He does this by means of incredibly intricate plotting and the power of the sarcastic eyebrow lift. Here is a typical moment: Mei Changsu is smarter than you.

Mei Changsu/Lin Shu is a fascinating character whose motivations are slowly revealed over the course of the story. I don't want to spoil what's going on with him other than what I already said (and some of it is a matter of interpretation) but in addition to being really fun to watch (his body language is amazing), there's a lot more to him than the perfect genius who immediately meets the eye. If you're interested in issues of identity, I'll just say that there's a lot to enjoy in that direction.
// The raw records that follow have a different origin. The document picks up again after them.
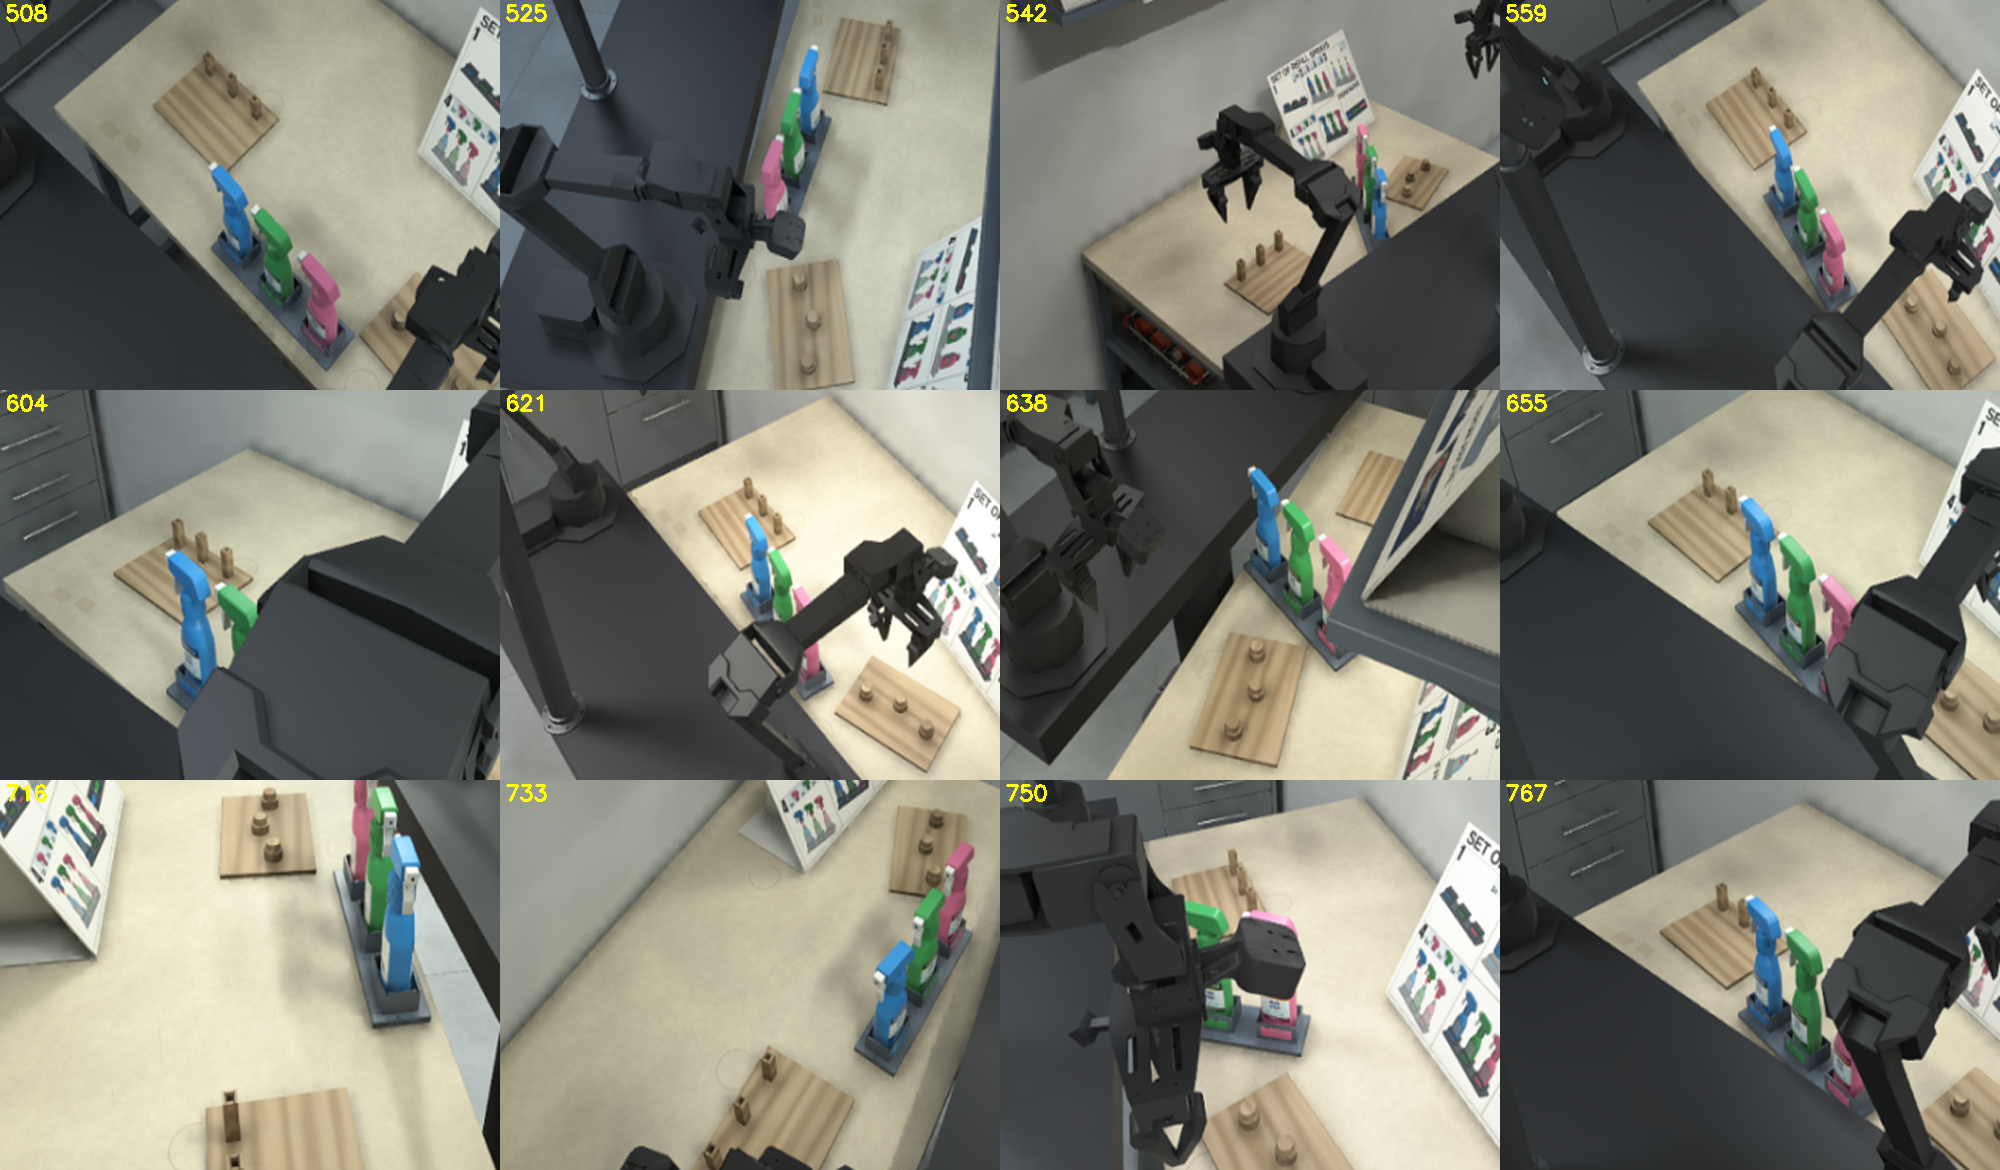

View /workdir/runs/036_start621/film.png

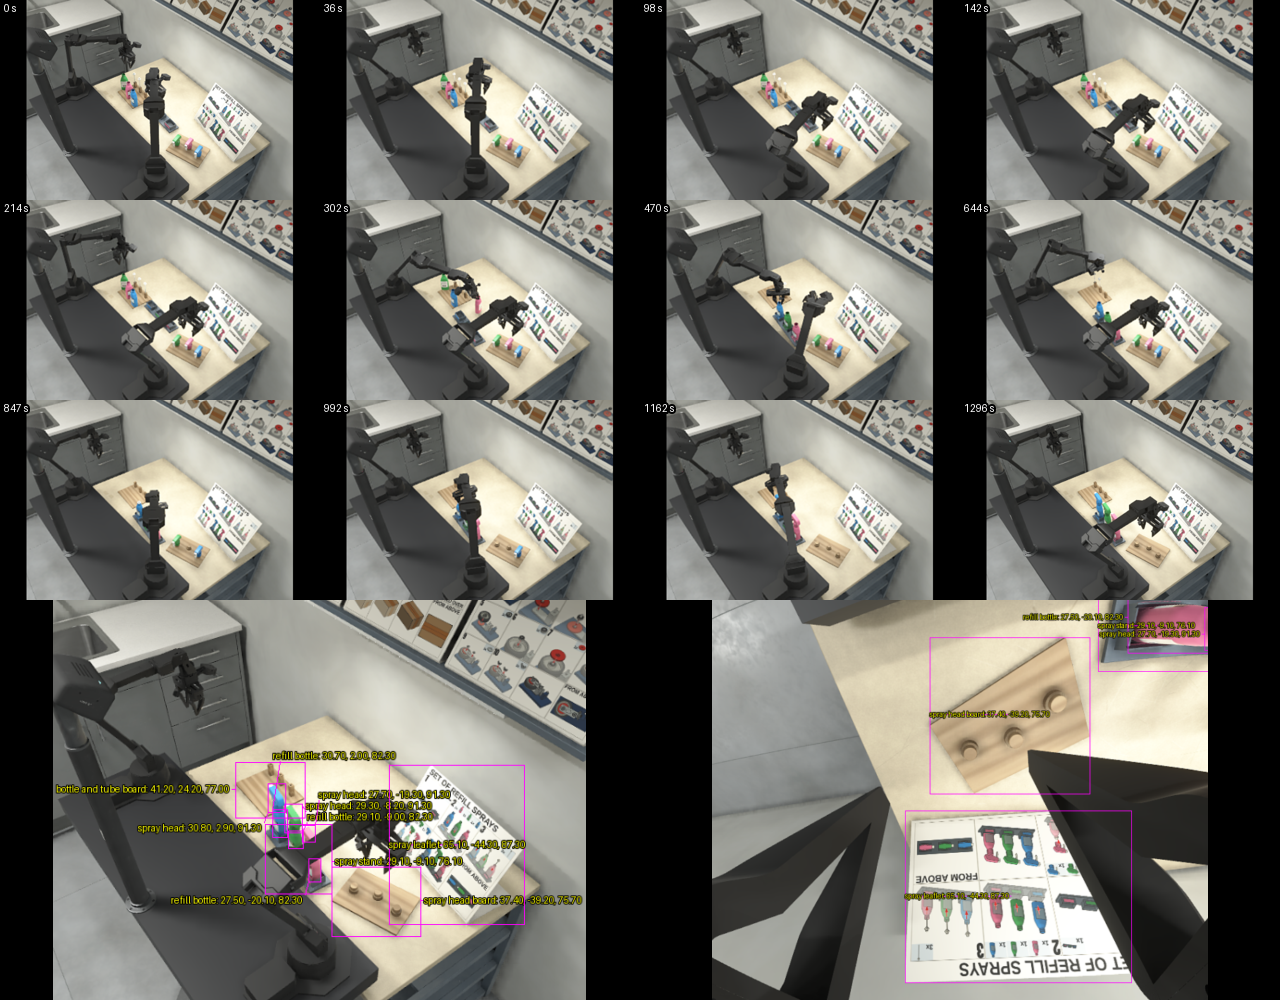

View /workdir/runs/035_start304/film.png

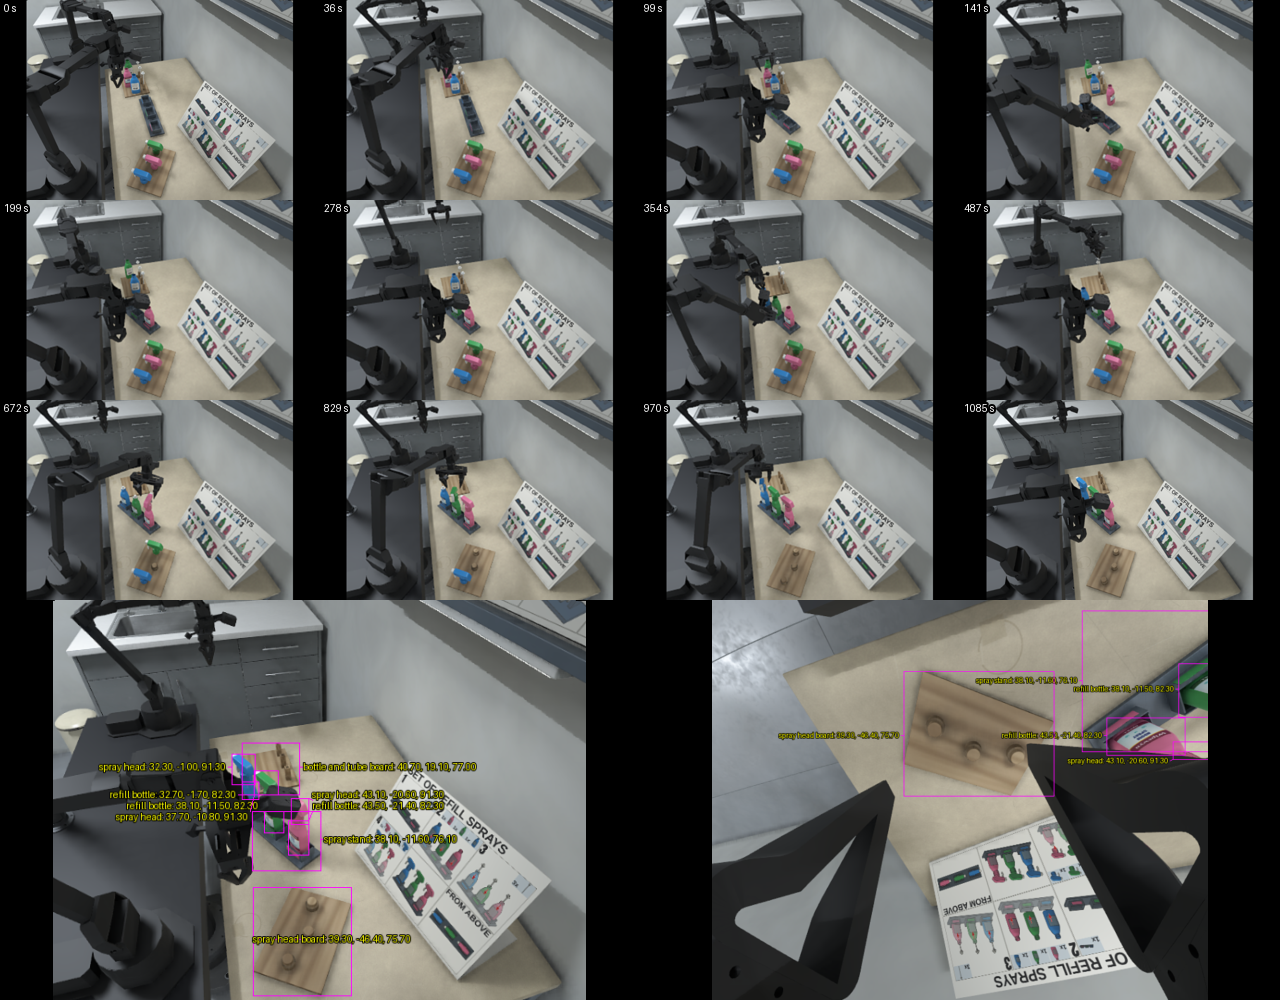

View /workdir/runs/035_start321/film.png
His refusal to tell almost anybody - including his former best friend - who he really is, even if they guess and confront him, starts out seeming to have legit plot reasons, but ends up clearly being much more about his psychology. It's frustrating to watch at times, but also really interesting and uncompromising.

On a less elevated level, his illness provides an immense amount of satisfying hurt-comfort carried to sometimes hilarious extremes, as literally everyone in his vicinity gets sucked into worrying about his health, helping him walk, providing him with fur cloaks and fluffy blankets because as apparently everyone knows and is very very concerned about, his health is very delicate and he cannot take the cold. (At one point he actually has an enemy providing him with fluffy blankets.) Also, he has really beautiful hands and a great array of sarcastic/cranky/smug glances.

But this is really an ensemble story, and it has a huge array of fascinating characters, all with their own motivations and stories. Just a few of my favorites were Consort Jing, Prince Jing's 50-something mother, who has spent nearly her entire life locked in the palace but slowly reveals a talent for intrigue which is the match of Mei Changsu's own and probably better in some ways; a pair of very different warrior women, one a general and one a sort of ninja detective, who served together in the army and whom I shipped; Mei Changsu's teenage bodyguard Fei Liu, who is developmentally disabled but great at kung fu, and has a really sweet relatationship with Mei Changsu which gets more and more heartbreaking as his death gets more imminent and Fei Liu can't accept or even really understand it; the antagonist Prince Yu, who is not a nice guy at all but has understandable motivations and solid, loving relationships with his equally scheming mother and concubine/strategic advisor; Mei Changsu's kung fu doctor buddy who turns up in the last five episodes and completely steals the show.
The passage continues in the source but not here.